今回は『news zero』のテーマソングに起用された米津玄師さんの新曲「ゆめうつつ」の歌詞考察をしたいと思います!
「ゆめうつつ」は6月発売のニューシングル「Pale Blue」に収録されている一曲です。
タイトルの「ゆめうつつ」とは、夢か現実か区別がつかない様子を意味します。
米津玄師さんはインタビューで次のようにコメントしています。
今回の曲に関していうと「夢と現実の間を反復する」っていう曲にしたいなと思っていて。
現実の、ある意味虚しい出来事だったり、怒りを感じるような事だったり、見渡してみるとそういうものがいくらでもころがっている。
残酷なまでの「現実」と、そこから対極にある「安らかな夢の中」、その夢と現実の間を反復しながら生きていくというのが、自分にとってはものすごく大事なんじゃないかという風に思っていて。
夜のニュースを見てそのあと眠りにつくじゃないですか。
どういう風に眠りにつくかは人によって違うと思いますけど、少なくとも自分は「安らかな空間」というものが生きていく上で必要不可欠だった人間なので、自分と同じような人間もいくらかいるだろうと。
共感してもらえたらありがたいかなと思います。

「ゆめうつつ」歌詞考察!
ニュース番組のテーマソングとして書き上げた、この楽曲のテーマは「夢と現実の反復」。
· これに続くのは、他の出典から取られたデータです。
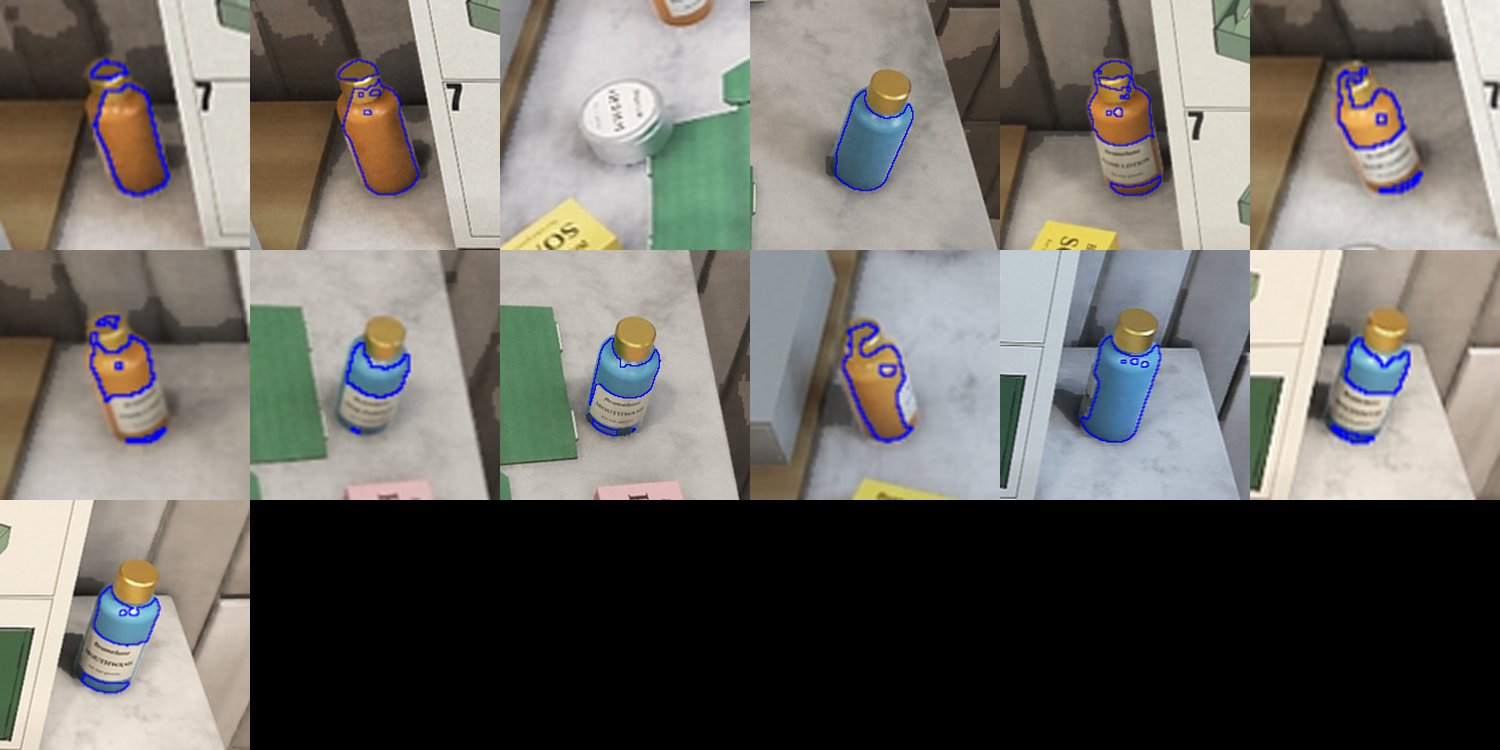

『news zero』という現実を見終わって眠る人々へのメッセージが込められた曲を解釈していきます。
混沌とした現実世界で疲弊する人々

羊といえば、米津さんのアルバム『STRAY SHEEP』の収録曲「迷える羊」ですね。
「迷える羊」は、混乱する世界に生きる現在の人々(迷える羊)が千年後の未来に生きる人たちに何ができるのか、考えさせてくれる曲でした。
この曲での羊も、私たち人間を表していると思われます。
「間抜けな惑星」=地球ですね。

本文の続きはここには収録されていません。